Radsport Hamilton wirft Armstrong Doping vor

Neue Anschuldigungen gegen Lance Armstrong: Sein ehemaliger Teamkollege Tyler Hamilton beschuldigt ihn, bei drei Tour-Siegen gedopt zu haben. Er habe gesehen, wie Armstrong sich Epo gespritzt habe, so Hamilton zu einem US-Sender.
Ex-Radprofi Hamilton (l) über Armstrong (r.) (2003): "Ich sah, wie er sich Epo spritzte"

Ex-Radprofi Hamilton (l) über Armstrong (r.) (2003): "Ich sah, wie er sich Epo spritzte"

Foto: VINCENT KESSLER/ REUTERS

Hamburg - Es sind schwere Vorwürfe, die der frühere Radprofi Tyler Hamilton gegen Lance Armstrong erhebt. Laut Hamilton habe Armstrong vor seinen Siegen bei der Tour de France 1999, 2000 und 2001 das Blutdopingmittel Epo verwendet. Das sagte der 40-Jährige im renommierten Nachrichtenmagazin "60 Minutes" des US-Senders CBS. "Ich sah Epo in seinem Kühlschrank", so Hamilton. "Ich sah mehr als einmal, wie er es sich gespritzt hat, wie wir alle es gemacht haben, wie ich es viele, viele Male getan habe."

"Er hat das genommen, was der Großteil des Feldes genommen hat. Epo, Testosteron, Bluttransfusionen", fuhr Hamilton fort, der von 1998 bis 2001 Teamkollege Armstrongs war. Der siebenmalige Tour-de-France-Gewinner antwortete über Twitter : "Eine mehr als 20-jährige Karriere, 500 Doping-Tests weltweit, vor, nach und während der Rennen. Kein einziger positiver Test."

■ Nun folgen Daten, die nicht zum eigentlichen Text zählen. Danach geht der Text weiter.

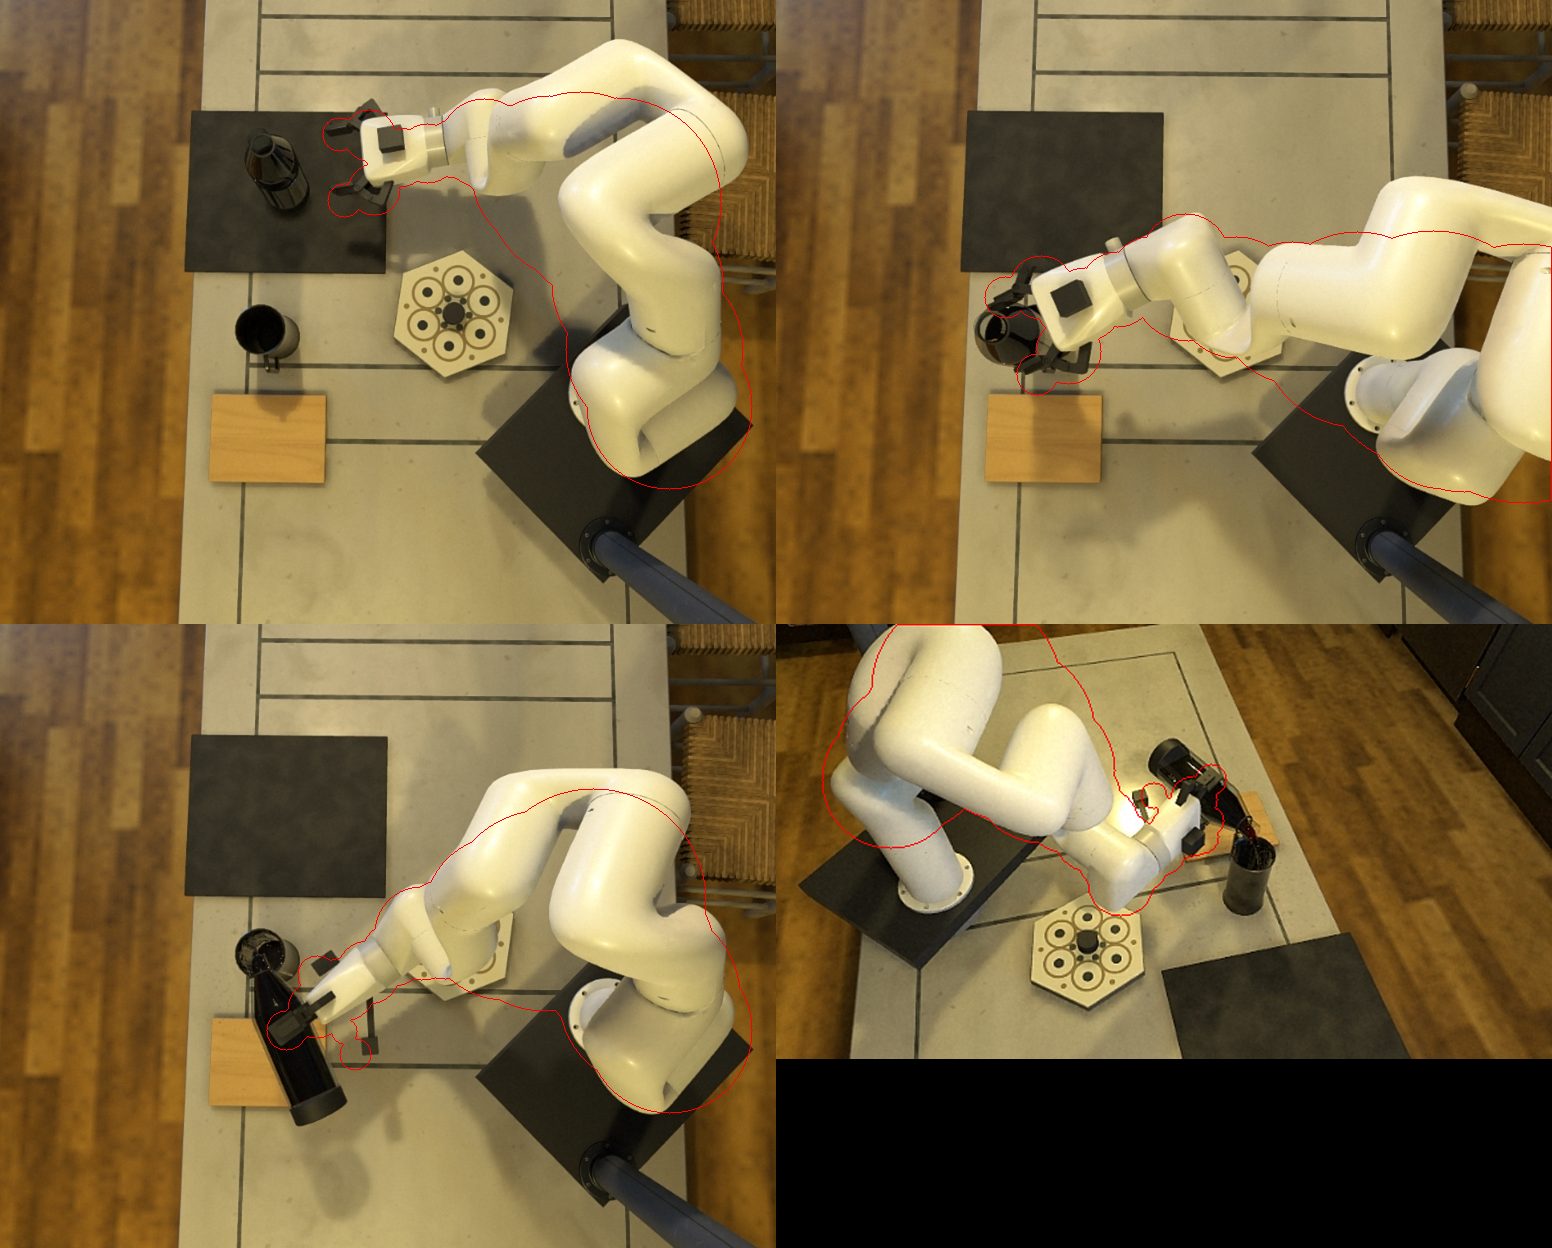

Armstrongs Anwalt Mark Fabiani widersprach den Vorwürfen ebenfalls vehement. "Er hat seine Geschichte, die er bislang immer erzählt hat, komplett verändert", sagte der Anwalt. Hamilton wolle mit seinen Anschuldigungen nur seine Chancen verbessern, einen Verleger für ein mögliches Buch zu finden, so Fabiani. "Aber Gier nach Geld und Aufmerksamkeit kann die Fakten nicht ändern."

Hamilton war 2009 als Doping-Wiederholungstäter acht Jahre gesperrt worden. Daraufhin hatte der Zeitfahr-Olympiasieger von 2004 seine Karriere beendet. Nach den Olympischen Spielen war Hamilton des Dopings mit Fremdblut überführt worden. Er hatte seine Goldmedaille aber behalten dürfen, weil die B-Probe wegen falscher Lagerung nicht mehr geöffnet werden konnte. Nach dem Ablauf seiner ersten Sperre 2007 soll Hamilton auch Kunde des mutmaßlichen Dopingarztes Eufemiano Fuentes gewesen sein.

Hamilton bestätigt Landis-Anschuldigungen

Thomas Bach, Vizepräsident des Internationalen Olympischen Komitees (IOC), sagte, dass Hamiltons Aussagen geprüft würden. Das IOC hat die Möglichkeit, Medaillen nachträglich abzuerkennen, wenn ein Athlet überführt wird oder selbst zugibt, gedopt zu haben. Der Radsport-Weltverband UCI äußerte sich nicht. Dies könnten nur Hamilton und Armstrong, so ein Sprecher.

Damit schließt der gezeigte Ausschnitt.